There were jokes on social media about how having an Orthodox Jewish daughter and son-in-law had influenced US President Donald Trump to clean out his cabinet before Passover.
But the recent departures of US Secretary of State Rex Tillerson and US National Security Adviser H.R. McMaster are good news for the world’s two most important international initiatives that go hand in hand: Stopping the nuclearization of Iran and the terrorism emanating from the Islamic Republic.
Tillerson regularly deemed Iran as complying with the 2015 landmark Iran nuclear deal, though not with its “spirit.” He had urged US President Donald Trump to maintain the agreement, in order to preserve American leverage over the development of Iranian ballistic missiles and other key issues.
McMaster was known for advising the president not to shun multilateral cooperation. He was also in favor of finding ways to keep the Iran deal.
Trump singled out Tillerson’s inability to see eye to eye with him on Iran as the primary reason for his firing.

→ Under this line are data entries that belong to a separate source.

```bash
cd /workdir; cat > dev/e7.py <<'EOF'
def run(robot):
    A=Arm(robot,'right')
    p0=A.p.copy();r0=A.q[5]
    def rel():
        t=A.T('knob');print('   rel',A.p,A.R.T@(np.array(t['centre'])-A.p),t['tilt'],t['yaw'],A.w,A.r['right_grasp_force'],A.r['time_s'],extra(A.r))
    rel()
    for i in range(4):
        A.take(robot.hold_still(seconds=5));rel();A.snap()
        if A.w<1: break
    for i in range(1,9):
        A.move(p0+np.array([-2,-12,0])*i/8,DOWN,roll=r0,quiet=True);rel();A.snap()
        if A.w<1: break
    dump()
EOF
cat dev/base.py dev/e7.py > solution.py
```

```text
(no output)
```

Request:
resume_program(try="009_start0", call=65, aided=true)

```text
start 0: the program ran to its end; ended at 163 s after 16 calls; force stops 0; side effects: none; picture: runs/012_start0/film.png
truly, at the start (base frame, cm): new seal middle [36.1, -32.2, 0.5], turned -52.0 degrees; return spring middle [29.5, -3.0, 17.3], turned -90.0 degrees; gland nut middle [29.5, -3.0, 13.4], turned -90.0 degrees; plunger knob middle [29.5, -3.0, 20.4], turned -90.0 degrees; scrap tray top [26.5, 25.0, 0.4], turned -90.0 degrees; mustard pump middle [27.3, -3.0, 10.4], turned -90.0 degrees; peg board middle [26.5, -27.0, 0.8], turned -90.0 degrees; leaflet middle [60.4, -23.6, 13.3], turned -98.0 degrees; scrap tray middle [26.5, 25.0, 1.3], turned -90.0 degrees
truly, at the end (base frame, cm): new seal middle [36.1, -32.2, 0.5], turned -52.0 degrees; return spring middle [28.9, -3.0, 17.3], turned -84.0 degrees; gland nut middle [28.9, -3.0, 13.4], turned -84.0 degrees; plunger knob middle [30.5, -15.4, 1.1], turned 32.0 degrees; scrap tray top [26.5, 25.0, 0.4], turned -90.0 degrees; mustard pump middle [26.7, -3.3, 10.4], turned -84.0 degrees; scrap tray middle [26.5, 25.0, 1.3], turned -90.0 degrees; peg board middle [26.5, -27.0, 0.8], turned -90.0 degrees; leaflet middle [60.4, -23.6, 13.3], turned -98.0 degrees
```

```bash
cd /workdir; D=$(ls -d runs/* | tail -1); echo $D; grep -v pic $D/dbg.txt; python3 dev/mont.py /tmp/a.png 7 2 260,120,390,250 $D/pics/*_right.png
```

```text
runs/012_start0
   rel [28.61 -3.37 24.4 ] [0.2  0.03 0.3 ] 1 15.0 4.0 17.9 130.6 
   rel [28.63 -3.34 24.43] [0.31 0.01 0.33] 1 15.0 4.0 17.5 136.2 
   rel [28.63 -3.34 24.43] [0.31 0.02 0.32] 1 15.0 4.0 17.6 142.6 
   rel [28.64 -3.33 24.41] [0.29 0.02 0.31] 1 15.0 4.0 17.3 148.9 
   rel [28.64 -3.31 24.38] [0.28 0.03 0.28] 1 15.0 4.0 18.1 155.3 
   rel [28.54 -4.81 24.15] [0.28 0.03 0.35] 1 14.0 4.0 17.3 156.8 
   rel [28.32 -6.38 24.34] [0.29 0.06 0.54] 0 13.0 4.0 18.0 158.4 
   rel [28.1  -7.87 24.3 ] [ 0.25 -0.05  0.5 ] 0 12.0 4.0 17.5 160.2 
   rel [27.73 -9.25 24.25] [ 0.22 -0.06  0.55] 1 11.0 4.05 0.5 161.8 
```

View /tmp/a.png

From now on, only the Iran policies Trump believes in will be advanced by his administration.
That means the deal will have to either be “fixed or nixed,” as Prime Minister Benjamin Netanyahu told the United Nations General Assembly in September. Energy Minister Yuval Steinitz, who is close to Netanyahu, told The Jerusalem Post that if the deal is properly fixed, it could even be extended to ensure its sunset clauses remain far in the distance.
The Tillerson and McMaster firings sent a key message to Europe that America is serious about the need for dramatic steps to be taken. Immediately after Trump fired him on Twitter, the three European signatories to the deal – Britain, France and Germany – agreed to new EU sanctions on Iran’s ballistic missile program and punishing Iran for its involvement in Syrian civil war.
Netanyahu told German and French foreign ministers that he thinks Trump will pull out of the deal. But there is new hope that an agreement on sanctions and increased inspections of Iranian nuclear sites that can be acceptable to Israel can be reached by the May 12 deadline set by the Trump administration.
The Trump administration is finally succeeding in fixing the greatest mistake of US President Barack Obama that could still lead to Iran being able to cast a nuclear shadow over the Middle East and the entire world.
In his quest to reach what became the Joint Comprehensive Plan of Action, Obama turned a blind eye to Iranian regional aggression in Yemen, Iraq, Lebanon and Syria. He did not make it a priority to stop the spread of Iranian-backed terrorism perpetrated by Hizbullah in Lebanon, Hamas in the Gaza Strip and throughout the world.
Now, the clear message from the White House is there is no longer any tolerance for terrorism and that the entire international community must get its act together, because the war on terror is moving forward full speed ahead. That means targeting Iran, the world’s primary sponsor of terror, whose surrogates cause chaos throughout the Middle East.
New US Secretary of state Mike Pompeo recognizes the dangers of radical Islamic terror and is unafraid to speak those words like Obama and the secretaries of state who worked under him. New US National Security Adviser John Bolton has urged for both American and Israeli military action against Iran.
To that end, they will work closely with Netanyahu, who Tillerson did not visit when he came to the Middle East, and with Saudi Crown Prince Mohammed bin Salman, who just had a successful trip to Washington.
Bin Salman is the key to stopping terror emanating from Iran and preventing its nuclearization. He has accused Iran’s supreme leader Ayatollah Ali Khamenei of being the “new Hitler” of the Middle East, because Khamenei wants to expand Iranian rule over neighboring countries. But his own desire for a nuclear capability and his warnings that if Iran develops a nuclear weapon, Saudi Arabia will follow suit shortly thereafter have been very unhelpful.
How can a volatile Middle East be unified against Iran when Saudi Arabia’s own motives will be questioned? This is especially problematic when Saudi leadership in the efforts against Iran is so crucial.
It will now be up to Pompeo and Bolton to keep Bin Salman in line and influence President Trump to make the right decisions on Iran.
The Passover Hagaddah states that in every generation, the Jewish people have had enemies who have attempted to destroy them but God intervened and saved them.
Perhaps in retrospect, this changing of the guard in the Trump cabinet will be remembered as a key instrument in God’s saving Israel from nuclear annihilation and the world from the spread of terror.